Washington Works To Slow Merger Train

A recent spate of corporate 'megadeals' is shaking the dust off US antitrust laws.

The trust-busting fervor of Teddy Roosevelt's day isn't exactly back - but today government regulators are once again swinging the big stick of US antitrust laws.

Lockheed Martin Corp.'s purchase of Northrop Grumman is only the latest corporate megadeal to face Washington opposition. In recent days federal lawyers have blocked two drug-firm mergers, questioned Compaq Computer's acquisition of Digital Equipment, Corp., and subpoenaed MCI for information about its planned marriage to WorldCom Inc.

Then there's the Justice Department challenge to some of Microsoft's bare-knuckle business tactics. That's a fight that could develop into the government's biggest antitrust case since spats were fashionable.

The pace of business agglomeration is one reason for the new enforcement atmosphere. Last year, the US economy saw a record $1 trillion worth of mergers. The nature of these marriages can be an issue, as well. Many now occur within the same industry, lessening the number of domestic competitors.

And the political context of antitrust has changed. Justice and the Federal Trade Commission are full of eager Clinton appointees armed with new enforcement theories.

"There certainly has been a greater interest in the last 5-1/2 years in finding [antitrust] cases to win," says Robert Crandall, an economics fellow at the Brookings Institution here. "But that doesn't seem to be slowing down mergers."

Case in point: the defense industry.

Lockheed Martin and Northrop Grumman officials were surprised last weekend when the Pentagon expressed some displeasure with their merger, currently set for consummation in late April. For years, the Department of Defense had been telling defense contractors that given the downsized military of the late '90s, consolidation was their only option. Thus Lockheed and Northrop thought their action was, in essence, doing the government's bidding, especially in light of the fact that they predicted $1 billion in savings to their Pentagon customer due to increased business efficiencies.

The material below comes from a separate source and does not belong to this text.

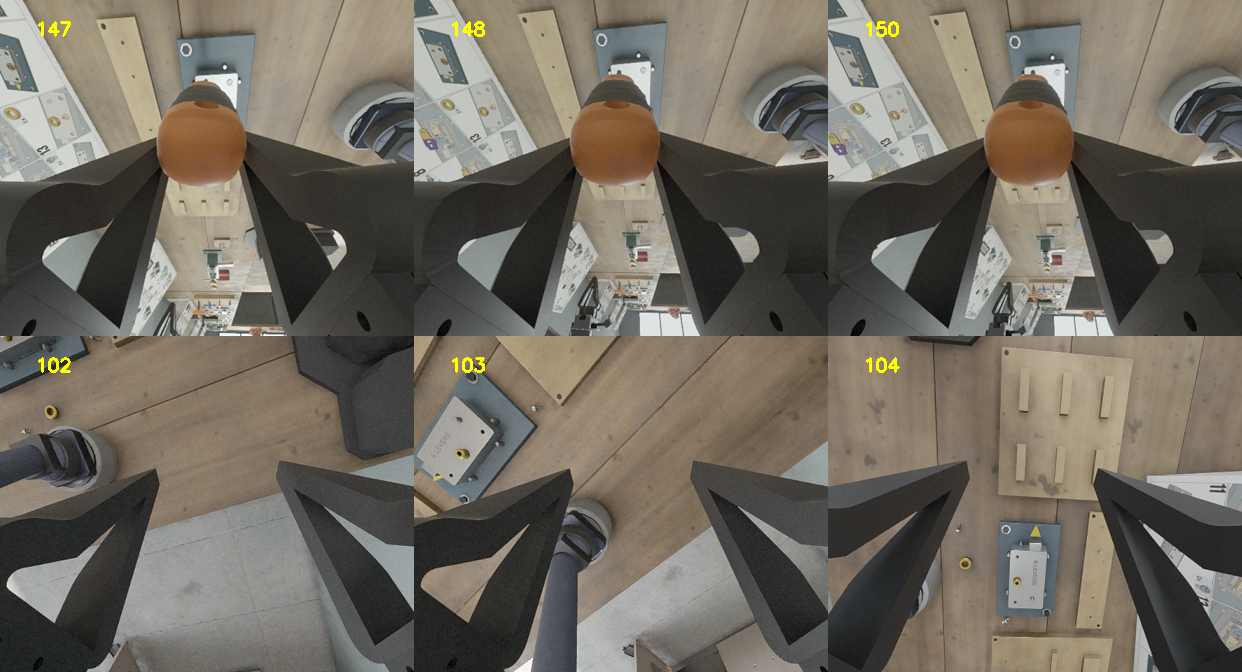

Now defense officials are concerned that concentration in the weapons business may stifle innovation and raise prices in the future. They may insist that the new firm divest itself of significant assets as the price of winning regulatory approval.

But even if Lockheed/Northrop sells off chunks of its military electronics business, for instance, defense will still be dominated by a handful of big firms that are the result of a frenzied five years of merging: Boeing/McDonnell Douglas, Raytheon/Hughes, etc.

"This is a case of moving to close the barn door after the horses are over the hill and into the dale," says James Brock, an antitrust expert at Miami University, Ohio.

Defense isn't the only business where US regulators now feel there may soon be too few competitors. They're concerned about the rapidly consolidating phone industry, among others.

The planned $37 billion MCI/WorldCom merger would be the biggest in business history, after all. The new firm would control at least 50 percent of Internet traffic in the US, and 25 percent of the nation's long-distance business. Justice officials are weighing whether the merger would have negative effects on smaller Internet providers.

And regulators have resorted to the courts to stop concentration in drug wholesaling. The FTC has rejected two $2 billion-plus mergers among drug firms, saying they would leave the industry with three major players which among them would control 80 percent of the prescription drug market.

All this represents a big change from the Reagan and Bush eras. Back then free-market theory reigned.

Now regulators are enamored of so-called "feedback theory" economics. This holds that in today's high-technology age it has become easier to use a monopoly in one aspect of business to gain a similar position in another one. The feedback theory posits that it would be easy to take a commanding advantage in computer operating systems and bend it to lead in Internet commerce.

The government's scrutiny of Microsoft's actions may hinge on such thinking, though some experts say technology markets are more complicated than the picture feedback theory paints.

In any case there is no denying that antitrust enforcement has been more aggressive of late. "The Clinton people are more enforcement-oriented than the Bush people were," notes Michael DeBow, a former antitrust official who is now a professor at the Cumberland School of Law at Samford University in Birmingham, Ala.